O.E. Meyer has successfully changed with the times, including the late-2017 sale of its home health care division. The firm’s ESOP valuation was taken into account in timing that move.

The foresight, innovation and generosity of second-generation owner O.E. Meyer Jr. in the 1980s has carried the company through a family-owned to employee-owned transition. Today, it celebrates 100 successful years in business as a 100 percent employee-owned firm.

Company Origins

O.E. Meyer Company began in 1918 when Omar E. Meyer Sr., who had been a lake captain, joined his brother in the operation of a welding shop. The company now operates eight locations in Ohio and has headquarters in Sandusky.

The Decision

In mid-1982, as Omar Jr. got up in age, he pondered what to do with the company. Meyer had three options: sell to big company Airco, sell to the highest bidder or sell to the employees.

The decision to permit employee ownership came about because “he felt the company employees had helped him build the company to what it was,” says Craig Wood, now chairman and CEO.

Craig Wood CEO and Chairman of the Board


All 57 employees embraced the decision. They didn’t have much working capital, Wood recalls, and the banks were a bit hesitant at the time. They requested that the company create another issue of stock. 

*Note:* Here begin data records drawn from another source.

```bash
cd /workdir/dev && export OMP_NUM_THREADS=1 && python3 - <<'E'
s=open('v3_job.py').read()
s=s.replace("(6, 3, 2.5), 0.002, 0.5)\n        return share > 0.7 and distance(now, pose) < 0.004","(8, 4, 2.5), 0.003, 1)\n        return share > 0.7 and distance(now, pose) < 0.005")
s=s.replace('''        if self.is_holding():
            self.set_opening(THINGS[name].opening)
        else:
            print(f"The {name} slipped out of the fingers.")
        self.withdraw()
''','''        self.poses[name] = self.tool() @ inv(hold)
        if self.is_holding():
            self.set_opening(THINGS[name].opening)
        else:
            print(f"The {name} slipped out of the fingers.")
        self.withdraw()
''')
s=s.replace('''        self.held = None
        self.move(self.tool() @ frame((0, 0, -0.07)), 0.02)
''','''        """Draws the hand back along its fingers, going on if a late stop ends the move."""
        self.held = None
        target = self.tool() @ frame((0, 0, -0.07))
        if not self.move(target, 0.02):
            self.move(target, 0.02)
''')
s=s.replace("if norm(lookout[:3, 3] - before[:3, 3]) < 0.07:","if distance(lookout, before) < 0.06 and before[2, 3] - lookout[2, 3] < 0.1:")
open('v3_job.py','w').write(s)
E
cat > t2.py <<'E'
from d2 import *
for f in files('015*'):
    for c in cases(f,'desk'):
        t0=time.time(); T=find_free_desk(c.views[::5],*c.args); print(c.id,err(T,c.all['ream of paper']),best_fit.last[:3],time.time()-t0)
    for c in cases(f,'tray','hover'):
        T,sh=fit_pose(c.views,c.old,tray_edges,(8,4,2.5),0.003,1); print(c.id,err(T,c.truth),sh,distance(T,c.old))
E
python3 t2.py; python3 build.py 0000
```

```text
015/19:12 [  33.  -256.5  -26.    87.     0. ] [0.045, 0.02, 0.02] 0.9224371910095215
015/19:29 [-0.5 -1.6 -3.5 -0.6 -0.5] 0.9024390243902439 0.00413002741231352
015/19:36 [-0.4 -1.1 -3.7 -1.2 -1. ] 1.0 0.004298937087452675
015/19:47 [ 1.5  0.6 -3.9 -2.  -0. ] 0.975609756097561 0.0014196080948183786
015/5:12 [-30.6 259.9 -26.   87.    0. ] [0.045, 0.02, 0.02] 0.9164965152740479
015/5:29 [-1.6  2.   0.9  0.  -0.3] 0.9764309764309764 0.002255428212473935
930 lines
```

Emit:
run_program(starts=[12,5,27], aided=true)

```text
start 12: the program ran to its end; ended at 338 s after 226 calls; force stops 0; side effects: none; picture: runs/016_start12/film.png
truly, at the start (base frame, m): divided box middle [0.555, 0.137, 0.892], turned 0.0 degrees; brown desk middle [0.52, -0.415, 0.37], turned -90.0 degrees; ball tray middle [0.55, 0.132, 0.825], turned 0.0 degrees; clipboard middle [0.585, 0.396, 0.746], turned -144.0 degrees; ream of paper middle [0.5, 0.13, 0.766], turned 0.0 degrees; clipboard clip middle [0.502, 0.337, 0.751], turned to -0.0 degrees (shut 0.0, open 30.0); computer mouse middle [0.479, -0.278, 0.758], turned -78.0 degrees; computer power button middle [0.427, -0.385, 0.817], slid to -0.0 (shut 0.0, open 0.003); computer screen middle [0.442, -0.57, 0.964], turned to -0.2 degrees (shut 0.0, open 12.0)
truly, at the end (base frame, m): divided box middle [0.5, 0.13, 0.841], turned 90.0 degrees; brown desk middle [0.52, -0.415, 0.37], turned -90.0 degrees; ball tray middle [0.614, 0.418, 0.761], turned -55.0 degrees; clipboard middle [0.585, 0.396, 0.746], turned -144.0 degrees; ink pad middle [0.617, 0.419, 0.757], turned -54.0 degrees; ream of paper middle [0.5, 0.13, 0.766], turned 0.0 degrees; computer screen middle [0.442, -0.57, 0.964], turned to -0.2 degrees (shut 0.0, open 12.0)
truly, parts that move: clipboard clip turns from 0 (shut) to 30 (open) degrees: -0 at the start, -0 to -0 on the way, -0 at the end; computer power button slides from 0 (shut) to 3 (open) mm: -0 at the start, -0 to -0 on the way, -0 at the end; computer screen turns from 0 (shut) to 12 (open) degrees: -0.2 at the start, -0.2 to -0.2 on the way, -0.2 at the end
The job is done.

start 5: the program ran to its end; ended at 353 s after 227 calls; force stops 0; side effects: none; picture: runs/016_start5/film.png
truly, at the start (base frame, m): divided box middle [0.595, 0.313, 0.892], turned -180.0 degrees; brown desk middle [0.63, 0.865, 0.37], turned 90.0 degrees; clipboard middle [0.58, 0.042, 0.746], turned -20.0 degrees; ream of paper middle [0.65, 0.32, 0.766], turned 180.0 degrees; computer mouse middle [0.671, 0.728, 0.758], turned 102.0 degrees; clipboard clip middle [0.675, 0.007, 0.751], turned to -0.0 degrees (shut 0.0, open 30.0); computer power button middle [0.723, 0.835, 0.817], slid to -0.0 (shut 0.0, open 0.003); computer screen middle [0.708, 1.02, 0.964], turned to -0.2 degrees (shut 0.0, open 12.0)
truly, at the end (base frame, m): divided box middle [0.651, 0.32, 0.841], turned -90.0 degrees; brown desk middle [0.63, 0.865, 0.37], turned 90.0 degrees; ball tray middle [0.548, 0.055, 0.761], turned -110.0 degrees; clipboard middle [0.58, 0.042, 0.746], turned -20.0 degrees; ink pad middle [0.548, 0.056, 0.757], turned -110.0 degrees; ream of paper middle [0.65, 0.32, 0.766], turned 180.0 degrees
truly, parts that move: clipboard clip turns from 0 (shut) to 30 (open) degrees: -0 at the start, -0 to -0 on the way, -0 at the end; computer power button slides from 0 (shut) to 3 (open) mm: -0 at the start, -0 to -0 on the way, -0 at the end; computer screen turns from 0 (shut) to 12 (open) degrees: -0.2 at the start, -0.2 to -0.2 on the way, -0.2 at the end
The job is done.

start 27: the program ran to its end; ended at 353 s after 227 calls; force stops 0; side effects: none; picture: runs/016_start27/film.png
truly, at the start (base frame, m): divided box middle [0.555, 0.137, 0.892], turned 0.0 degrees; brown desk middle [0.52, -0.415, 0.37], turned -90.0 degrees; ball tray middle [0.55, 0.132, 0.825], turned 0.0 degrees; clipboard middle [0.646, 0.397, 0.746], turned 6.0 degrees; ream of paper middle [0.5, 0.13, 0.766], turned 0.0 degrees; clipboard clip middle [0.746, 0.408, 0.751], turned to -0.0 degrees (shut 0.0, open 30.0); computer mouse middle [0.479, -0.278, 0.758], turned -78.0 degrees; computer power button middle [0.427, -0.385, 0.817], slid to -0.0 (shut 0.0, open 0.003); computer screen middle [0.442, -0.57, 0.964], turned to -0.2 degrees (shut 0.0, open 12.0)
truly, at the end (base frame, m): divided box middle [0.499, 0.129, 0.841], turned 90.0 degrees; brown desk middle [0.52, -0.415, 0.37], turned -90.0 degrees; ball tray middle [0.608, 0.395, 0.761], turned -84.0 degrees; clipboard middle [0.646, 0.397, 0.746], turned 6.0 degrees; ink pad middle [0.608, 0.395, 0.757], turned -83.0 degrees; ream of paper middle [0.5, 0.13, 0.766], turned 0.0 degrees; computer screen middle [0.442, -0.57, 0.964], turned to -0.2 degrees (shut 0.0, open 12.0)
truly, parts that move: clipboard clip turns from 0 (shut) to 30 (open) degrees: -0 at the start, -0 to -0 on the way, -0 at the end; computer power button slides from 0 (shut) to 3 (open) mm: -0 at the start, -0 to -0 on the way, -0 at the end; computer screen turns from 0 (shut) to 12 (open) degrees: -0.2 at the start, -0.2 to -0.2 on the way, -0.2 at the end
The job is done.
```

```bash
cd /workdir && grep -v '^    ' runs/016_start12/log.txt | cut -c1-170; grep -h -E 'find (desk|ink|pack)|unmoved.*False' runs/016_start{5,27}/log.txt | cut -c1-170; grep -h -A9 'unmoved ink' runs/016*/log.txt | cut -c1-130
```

As a C-Corp then, the business was able to do that. Everyone in the company bought at least one share. The action generated several hundred thousand dollars in working capital, says Wood. The purchase of shares was structured so that even entry level employees could take part, and there was a ceiling so that no one employee could get a corner on the market. A personal loan from founder Meyer, who “was interested in us succeeding and for the name of the company to continue as we are today,” helped out, according to Wood. Rod Belden, who succeeded Meyer as CEO, guided much of the transition at Meyer’s side, helping him gauge options and take the needed steps. Meyer’s loan was paid back promptly with interest, Wood says, and no outside money ever was needed to keep the company moving forward.

On Jan. 1, 1989, the company transitioned to a 100 percent employee-owned ESOP, maintaining the same system and management. It included all the employee benefits Meyer generously had put in place and previously paid for out of profits.

Administration and Communication

Annual meetings are conducted each April and treated like stockholder meetings, complete with a catered dinner. Reports on financials, sales performance from the past year and year-ahead forecasting are detailed. Nearly two-thirds of the company’s 150 employees typically attend those sessions.

Benefits and Observations

The financial outcome of the company’s success “has been a godsend for everybody who was in it in the beginning and who might be giving consideration to retirement now,” Wood says. “They’re going to retire with an ESOP account [of a size] that they never could have saved that kind of money in their wildest dreams. It will make for a very comfortable retirement. It’s just paid huge dividends for everyone.”

Advice to Others

Today’s ESOP participants at O.E. Meyer are happy to discuss all aspects of the arrangement with anyone who is interested, according to Wood. “We’ve had people call us. We’ve had discussions to help others understand how it works. Is it for everybody?  No. We know it’s worked well for us, and we’re always eager to share the story with anyone who calls.”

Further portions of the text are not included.